Im Tagesordnungspunkt "Barrierefreiheit ging is unter anderem um die Mobilitätsservicezentrale der Deutschen Bahn. Vorerst werden nach überraschenden Einschränkungen die Serviceleistungen weiter angeboten. Eine endgültige Lösung ist noch offen und hängt von den privaten Vertragspartnern der DB mit ab. Notfalls muss ein Schlichtungsverfahren eingeleitet werden. Erfreulich konnte am Freitagnachmittag tagesaktuell berichtet werden, dass die durch den Bundesverkehrsminister eingebrachte Elektrokleinstfahrzeuge-Verordnung erheblich im Bundesrat geändert worden ist. Die Fußwege bleiben nach diversen Protesten des DBSV, seiner Landesvereine und einem breiten Bündnis anderer Organisationen von den Fahrzeugen frei. 

Die Altersgren7ze wurde von 12 auf 14 Jahren angehoben. Hier sieht man, dass man mit konzertierten Aktionen auch die Politik beeindrucken kann.  

Der Verwaltungsrat stimmte dem Präsidiumsbeschluss zur Bildung eines Gemeinsamen Fachausschusses "Teilhabe am Arbeitsleben" (GFTA) einschließlich dessen Konzeption zu.

Schon seit Jahren fordert der Verbandstag des DBSV, dass das Engagement im Bereich der beruflichen Interessenvertretung zunehmen muss,

Im Punkt "Verbandskommunikation" wurde unter anderem das weitere Vorgehen in der Kampagne zu Elektromobilität und geräuschlosen Fahrzeugen erörtert.
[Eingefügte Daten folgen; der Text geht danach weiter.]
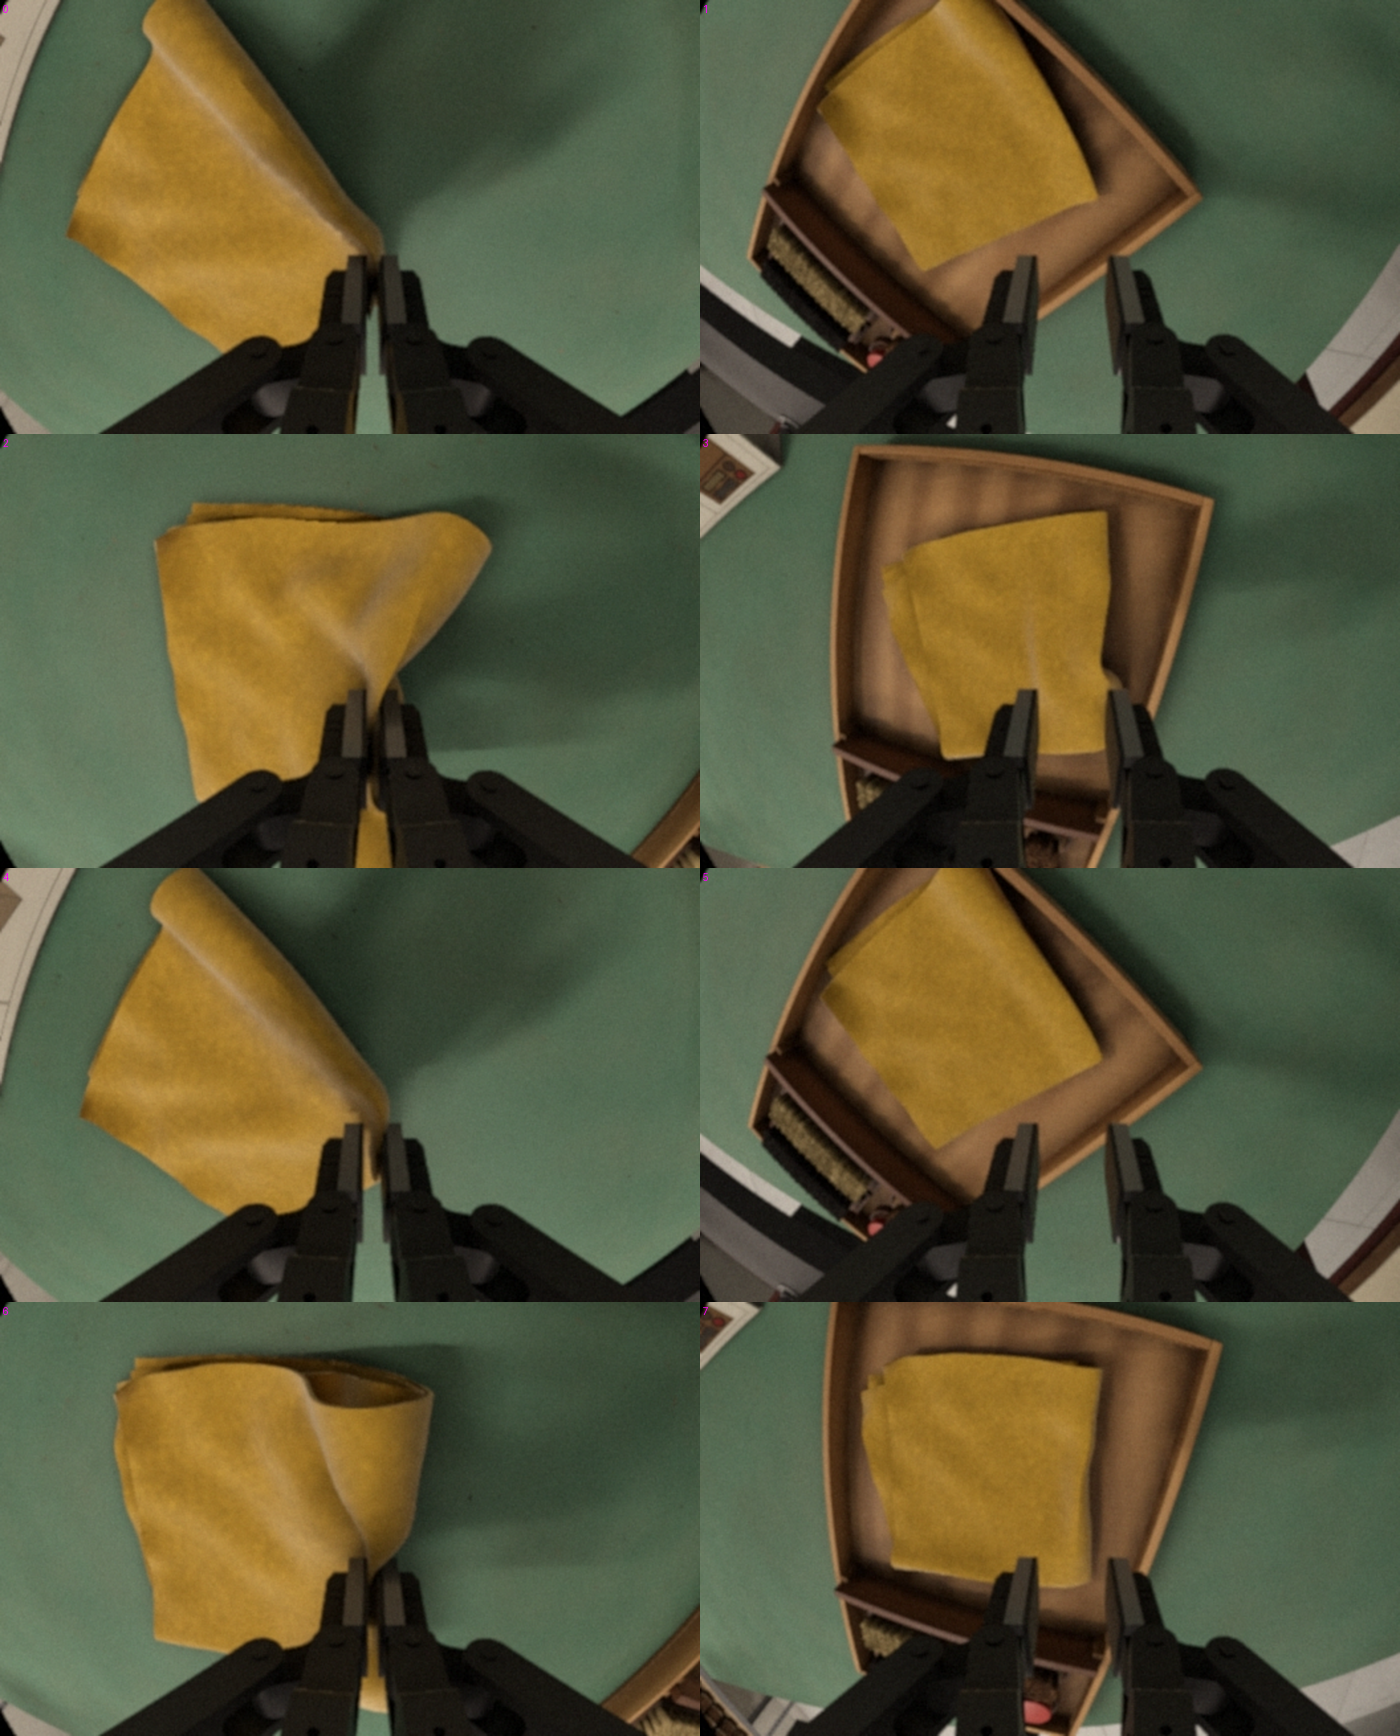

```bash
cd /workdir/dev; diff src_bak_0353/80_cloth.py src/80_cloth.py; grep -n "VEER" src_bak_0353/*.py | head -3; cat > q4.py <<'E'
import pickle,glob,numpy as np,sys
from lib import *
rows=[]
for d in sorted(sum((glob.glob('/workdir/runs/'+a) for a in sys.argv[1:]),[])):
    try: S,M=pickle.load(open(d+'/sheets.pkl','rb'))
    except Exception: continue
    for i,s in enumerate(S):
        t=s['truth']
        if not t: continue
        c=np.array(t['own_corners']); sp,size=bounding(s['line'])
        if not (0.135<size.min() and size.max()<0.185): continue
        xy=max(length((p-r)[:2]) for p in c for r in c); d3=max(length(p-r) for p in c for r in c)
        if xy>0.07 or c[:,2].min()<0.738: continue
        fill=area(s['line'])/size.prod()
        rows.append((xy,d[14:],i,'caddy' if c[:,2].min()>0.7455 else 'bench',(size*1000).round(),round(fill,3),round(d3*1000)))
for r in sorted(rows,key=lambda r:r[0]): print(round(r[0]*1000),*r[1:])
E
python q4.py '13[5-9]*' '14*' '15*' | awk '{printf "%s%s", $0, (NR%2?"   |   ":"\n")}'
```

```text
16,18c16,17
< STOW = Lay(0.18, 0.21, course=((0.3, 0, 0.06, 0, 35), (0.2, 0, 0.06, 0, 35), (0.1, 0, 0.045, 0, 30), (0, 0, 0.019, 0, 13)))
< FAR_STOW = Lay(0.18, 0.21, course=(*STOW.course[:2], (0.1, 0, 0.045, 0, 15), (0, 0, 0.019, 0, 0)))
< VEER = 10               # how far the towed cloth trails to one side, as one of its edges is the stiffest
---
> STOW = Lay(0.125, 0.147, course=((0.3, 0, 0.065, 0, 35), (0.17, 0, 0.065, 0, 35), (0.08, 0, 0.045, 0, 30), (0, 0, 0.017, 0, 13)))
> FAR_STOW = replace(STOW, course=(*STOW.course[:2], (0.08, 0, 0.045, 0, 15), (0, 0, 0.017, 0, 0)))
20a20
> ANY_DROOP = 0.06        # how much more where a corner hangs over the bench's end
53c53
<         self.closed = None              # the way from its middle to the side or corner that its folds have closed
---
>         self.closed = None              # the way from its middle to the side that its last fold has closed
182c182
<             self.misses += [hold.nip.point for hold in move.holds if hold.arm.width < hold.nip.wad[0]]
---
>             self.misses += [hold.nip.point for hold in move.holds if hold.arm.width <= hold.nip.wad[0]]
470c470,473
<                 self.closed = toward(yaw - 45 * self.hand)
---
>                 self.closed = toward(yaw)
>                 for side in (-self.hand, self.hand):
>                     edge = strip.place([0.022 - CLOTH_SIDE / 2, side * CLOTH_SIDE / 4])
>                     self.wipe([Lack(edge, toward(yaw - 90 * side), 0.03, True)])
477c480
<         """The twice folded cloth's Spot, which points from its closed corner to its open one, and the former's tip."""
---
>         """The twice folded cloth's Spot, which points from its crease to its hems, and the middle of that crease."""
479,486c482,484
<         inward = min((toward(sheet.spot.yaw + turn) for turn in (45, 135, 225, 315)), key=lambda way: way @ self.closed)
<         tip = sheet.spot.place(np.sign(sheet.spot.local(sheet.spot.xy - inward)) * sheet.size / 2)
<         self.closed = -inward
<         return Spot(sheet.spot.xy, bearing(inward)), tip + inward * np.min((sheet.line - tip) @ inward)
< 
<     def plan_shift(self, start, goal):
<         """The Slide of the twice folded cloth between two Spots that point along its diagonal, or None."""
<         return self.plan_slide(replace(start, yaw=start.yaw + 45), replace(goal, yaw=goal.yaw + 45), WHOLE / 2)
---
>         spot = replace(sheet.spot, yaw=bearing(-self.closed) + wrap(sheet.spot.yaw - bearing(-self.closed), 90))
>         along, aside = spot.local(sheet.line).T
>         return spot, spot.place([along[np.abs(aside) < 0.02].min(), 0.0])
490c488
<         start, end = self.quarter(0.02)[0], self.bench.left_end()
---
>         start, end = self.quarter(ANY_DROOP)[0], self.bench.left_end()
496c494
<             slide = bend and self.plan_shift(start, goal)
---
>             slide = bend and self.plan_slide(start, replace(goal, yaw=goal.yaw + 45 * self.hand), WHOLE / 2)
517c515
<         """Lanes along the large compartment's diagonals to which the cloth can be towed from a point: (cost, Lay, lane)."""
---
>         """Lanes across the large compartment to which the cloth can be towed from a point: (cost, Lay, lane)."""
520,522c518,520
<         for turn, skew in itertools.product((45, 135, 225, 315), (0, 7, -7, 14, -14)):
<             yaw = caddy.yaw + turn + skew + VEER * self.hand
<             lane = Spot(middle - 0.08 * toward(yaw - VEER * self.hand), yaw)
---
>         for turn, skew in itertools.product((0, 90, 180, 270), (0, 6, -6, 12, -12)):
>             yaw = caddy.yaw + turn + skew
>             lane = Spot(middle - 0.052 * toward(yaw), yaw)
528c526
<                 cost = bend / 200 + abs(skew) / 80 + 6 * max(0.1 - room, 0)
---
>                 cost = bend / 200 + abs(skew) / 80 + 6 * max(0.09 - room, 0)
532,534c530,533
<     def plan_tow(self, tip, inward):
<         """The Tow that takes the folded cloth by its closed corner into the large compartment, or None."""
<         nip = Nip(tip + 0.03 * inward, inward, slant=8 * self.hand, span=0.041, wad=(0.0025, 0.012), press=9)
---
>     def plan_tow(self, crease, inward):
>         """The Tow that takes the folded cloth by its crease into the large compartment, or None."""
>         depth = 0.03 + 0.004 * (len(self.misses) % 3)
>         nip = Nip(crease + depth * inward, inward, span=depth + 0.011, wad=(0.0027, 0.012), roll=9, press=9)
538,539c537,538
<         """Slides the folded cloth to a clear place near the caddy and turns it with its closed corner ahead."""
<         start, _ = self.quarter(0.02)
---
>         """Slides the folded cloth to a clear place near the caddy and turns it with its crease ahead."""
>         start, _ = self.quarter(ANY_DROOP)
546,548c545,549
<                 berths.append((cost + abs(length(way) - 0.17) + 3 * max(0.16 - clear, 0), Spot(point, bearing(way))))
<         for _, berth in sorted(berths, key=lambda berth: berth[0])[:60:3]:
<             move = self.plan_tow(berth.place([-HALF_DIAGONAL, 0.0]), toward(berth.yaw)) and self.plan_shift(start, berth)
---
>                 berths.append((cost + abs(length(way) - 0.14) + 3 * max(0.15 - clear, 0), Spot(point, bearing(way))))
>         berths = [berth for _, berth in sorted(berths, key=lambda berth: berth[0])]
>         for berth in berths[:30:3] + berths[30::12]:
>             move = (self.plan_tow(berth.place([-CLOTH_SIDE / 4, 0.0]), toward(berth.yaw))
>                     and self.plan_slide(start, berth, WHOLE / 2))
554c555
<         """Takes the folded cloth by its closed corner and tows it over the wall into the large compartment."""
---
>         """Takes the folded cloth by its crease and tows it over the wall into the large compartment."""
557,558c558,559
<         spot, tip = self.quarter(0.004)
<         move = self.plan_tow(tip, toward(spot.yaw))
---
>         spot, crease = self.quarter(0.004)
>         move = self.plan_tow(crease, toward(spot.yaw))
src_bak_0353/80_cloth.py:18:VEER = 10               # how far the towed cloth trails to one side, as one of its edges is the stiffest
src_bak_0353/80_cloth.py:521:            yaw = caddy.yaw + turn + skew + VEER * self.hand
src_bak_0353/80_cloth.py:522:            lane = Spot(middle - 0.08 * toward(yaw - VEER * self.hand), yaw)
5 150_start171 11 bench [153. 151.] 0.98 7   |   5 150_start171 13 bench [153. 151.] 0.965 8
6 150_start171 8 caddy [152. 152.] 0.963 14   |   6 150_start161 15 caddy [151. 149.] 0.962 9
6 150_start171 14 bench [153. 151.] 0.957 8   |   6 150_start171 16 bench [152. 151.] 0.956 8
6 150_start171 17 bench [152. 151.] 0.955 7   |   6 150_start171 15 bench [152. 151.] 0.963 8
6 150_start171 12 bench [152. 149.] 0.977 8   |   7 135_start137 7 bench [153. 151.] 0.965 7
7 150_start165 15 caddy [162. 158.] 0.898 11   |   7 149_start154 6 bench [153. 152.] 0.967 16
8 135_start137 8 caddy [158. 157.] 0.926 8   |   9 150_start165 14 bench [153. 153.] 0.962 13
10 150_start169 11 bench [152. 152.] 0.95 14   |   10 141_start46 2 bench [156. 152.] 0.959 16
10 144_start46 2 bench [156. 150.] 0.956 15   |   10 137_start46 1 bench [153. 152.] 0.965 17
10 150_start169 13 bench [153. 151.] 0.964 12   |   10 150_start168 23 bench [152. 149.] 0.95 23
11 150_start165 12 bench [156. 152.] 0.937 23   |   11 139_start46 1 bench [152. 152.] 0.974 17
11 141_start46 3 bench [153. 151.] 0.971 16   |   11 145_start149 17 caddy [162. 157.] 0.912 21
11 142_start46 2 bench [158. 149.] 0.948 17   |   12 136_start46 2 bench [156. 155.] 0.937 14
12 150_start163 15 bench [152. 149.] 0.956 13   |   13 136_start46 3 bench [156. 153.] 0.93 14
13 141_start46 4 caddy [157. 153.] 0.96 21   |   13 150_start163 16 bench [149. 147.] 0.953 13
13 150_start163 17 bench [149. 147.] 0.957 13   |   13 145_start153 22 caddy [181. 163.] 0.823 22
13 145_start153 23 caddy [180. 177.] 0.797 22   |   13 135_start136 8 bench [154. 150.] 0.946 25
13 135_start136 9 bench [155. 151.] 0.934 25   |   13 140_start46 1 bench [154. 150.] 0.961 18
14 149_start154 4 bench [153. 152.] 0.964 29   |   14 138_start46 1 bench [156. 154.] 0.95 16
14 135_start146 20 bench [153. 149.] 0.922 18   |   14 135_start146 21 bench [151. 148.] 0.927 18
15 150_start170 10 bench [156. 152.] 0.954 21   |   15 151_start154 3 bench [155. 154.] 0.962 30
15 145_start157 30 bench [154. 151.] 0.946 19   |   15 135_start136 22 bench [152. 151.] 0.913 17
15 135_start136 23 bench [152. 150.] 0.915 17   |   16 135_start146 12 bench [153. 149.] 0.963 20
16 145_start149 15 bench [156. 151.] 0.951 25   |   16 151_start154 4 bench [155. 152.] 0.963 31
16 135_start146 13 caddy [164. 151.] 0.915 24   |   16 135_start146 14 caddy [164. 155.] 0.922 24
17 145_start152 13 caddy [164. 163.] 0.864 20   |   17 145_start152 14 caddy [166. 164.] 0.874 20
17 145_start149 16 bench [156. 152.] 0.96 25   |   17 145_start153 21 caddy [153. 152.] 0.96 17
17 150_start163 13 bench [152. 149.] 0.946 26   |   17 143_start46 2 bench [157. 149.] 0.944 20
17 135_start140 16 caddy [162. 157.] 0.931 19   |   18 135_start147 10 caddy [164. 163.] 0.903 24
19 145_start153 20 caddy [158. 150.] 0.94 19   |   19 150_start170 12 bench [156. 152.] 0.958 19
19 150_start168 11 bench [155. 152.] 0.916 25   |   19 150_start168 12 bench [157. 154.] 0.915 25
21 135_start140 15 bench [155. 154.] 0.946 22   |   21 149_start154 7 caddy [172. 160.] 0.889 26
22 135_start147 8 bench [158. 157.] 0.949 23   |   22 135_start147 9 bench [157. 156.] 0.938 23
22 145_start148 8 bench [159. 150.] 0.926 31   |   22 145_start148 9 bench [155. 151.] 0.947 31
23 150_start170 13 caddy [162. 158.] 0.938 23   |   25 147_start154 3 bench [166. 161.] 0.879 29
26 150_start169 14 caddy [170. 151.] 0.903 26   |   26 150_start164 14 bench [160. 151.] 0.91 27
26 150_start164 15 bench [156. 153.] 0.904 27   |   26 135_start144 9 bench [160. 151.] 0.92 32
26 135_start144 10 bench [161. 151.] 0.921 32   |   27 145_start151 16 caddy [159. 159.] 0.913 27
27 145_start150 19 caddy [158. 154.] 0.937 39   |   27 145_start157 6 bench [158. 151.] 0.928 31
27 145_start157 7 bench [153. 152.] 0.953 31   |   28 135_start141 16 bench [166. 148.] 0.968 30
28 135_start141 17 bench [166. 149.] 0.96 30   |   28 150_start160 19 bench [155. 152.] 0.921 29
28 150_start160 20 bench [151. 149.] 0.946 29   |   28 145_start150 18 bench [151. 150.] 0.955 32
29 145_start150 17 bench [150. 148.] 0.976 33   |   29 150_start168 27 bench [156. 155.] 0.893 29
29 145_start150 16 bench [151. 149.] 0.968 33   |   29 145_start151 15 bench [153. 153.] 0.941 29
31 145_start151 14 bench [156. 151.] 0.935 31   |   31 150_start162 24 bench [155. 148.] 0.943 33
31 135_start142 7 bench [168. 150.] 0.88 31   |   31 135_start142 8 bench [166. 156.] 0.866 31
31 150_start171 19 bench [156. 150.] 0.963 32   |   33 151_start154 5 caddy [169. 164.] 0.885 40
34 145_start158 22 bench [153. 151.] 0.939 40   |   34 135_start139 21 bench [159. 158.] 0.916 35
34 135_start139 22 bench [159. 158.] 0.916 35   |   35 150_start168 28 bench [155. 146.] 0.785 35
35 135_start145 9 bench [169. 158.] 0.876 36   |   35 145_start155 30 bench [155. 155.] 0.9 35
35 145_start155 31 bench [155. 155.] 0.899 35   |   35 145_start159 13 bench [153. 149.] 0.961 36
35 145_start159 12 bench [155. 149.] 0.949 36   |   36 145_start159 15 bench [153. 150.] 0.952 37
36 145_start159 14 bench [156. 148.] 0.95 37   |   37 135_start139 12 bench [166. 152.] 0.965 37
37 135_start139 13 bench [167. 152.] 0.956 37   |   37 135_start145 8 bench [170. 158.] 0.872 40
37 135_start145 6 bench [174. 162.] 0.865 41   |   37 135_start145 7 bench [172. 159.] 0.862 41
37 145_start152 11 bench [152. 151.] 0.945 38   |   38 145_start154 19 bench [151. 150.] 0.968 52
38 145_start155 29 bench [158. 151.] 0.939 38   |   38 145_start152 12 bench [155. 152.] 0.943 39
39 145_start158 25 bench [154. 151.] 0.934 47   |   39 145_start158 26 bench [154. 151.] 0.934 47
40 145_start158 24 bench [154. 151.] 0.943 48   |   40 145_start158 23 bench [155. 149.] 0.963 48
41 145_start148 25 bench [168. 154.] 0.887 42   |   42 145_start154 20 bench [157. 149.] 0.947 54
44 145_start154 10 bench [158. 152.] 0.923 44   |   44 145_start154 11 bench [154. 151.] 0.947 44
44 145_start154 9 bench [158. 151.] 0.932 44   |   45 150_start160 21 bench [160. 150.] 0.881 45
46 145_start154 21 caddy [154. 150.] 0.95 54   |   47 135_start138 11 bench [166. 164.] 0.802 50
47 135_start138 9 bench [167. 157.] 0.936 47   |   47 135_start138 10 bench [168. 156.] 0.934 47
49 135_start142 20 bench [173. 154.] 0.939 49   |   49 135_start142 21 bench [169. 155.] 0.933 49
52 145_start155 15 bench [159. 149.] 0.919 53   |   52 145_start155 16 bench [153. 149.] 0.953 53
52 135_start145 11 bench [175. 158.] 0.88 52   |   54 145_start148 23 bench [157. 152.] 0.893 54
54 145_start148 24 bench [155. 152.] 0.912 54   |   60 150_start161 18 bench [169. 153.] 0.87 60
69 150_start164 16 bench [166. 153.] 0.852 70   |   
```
Es wird bis zur Woche des Sehens bundesweite und regionale Aktionen gehen, da auch hier die Sicherheit großer Bevölkerungsgruppen betroffen ist. Die Vorbereitung des Louis Braille Festivals ist nun fast abgeschlossen.

Im Gremium wurde berichtet, dass mittlerweile 14 Landesvereine Träger von Beratungsstellen der ergänzenden Unabhängigen Teilhabeberatung mit ca. 50 Beschäftigten sind. Weiter wurde bekannt gegeben, dass der Lippische Blinden- und Sehbehindertenverein seine Selbsthilfetätigkeit eingestellt hat und nur noch Träger einer sozialen Einrichtung ist. Die bisherigen Mitglieder werden vom Blinden- und Sehbehindertenverein Westfalen übernommen. Damit gehören dem DBSV nur noch 19 Landesvereine an.

Der Verwaltungsrat bestätigte den Beschluss des Präsidiums zur Verleihung der DBSV-Ehrenmedaille an Herrn Jürgen Nagel, stellvertretender Direktor der Blindenstudienanstalt Marburg, der in Pension geht.

Die Herbsttagung des Verwaltungsrates findet in Rostock statt.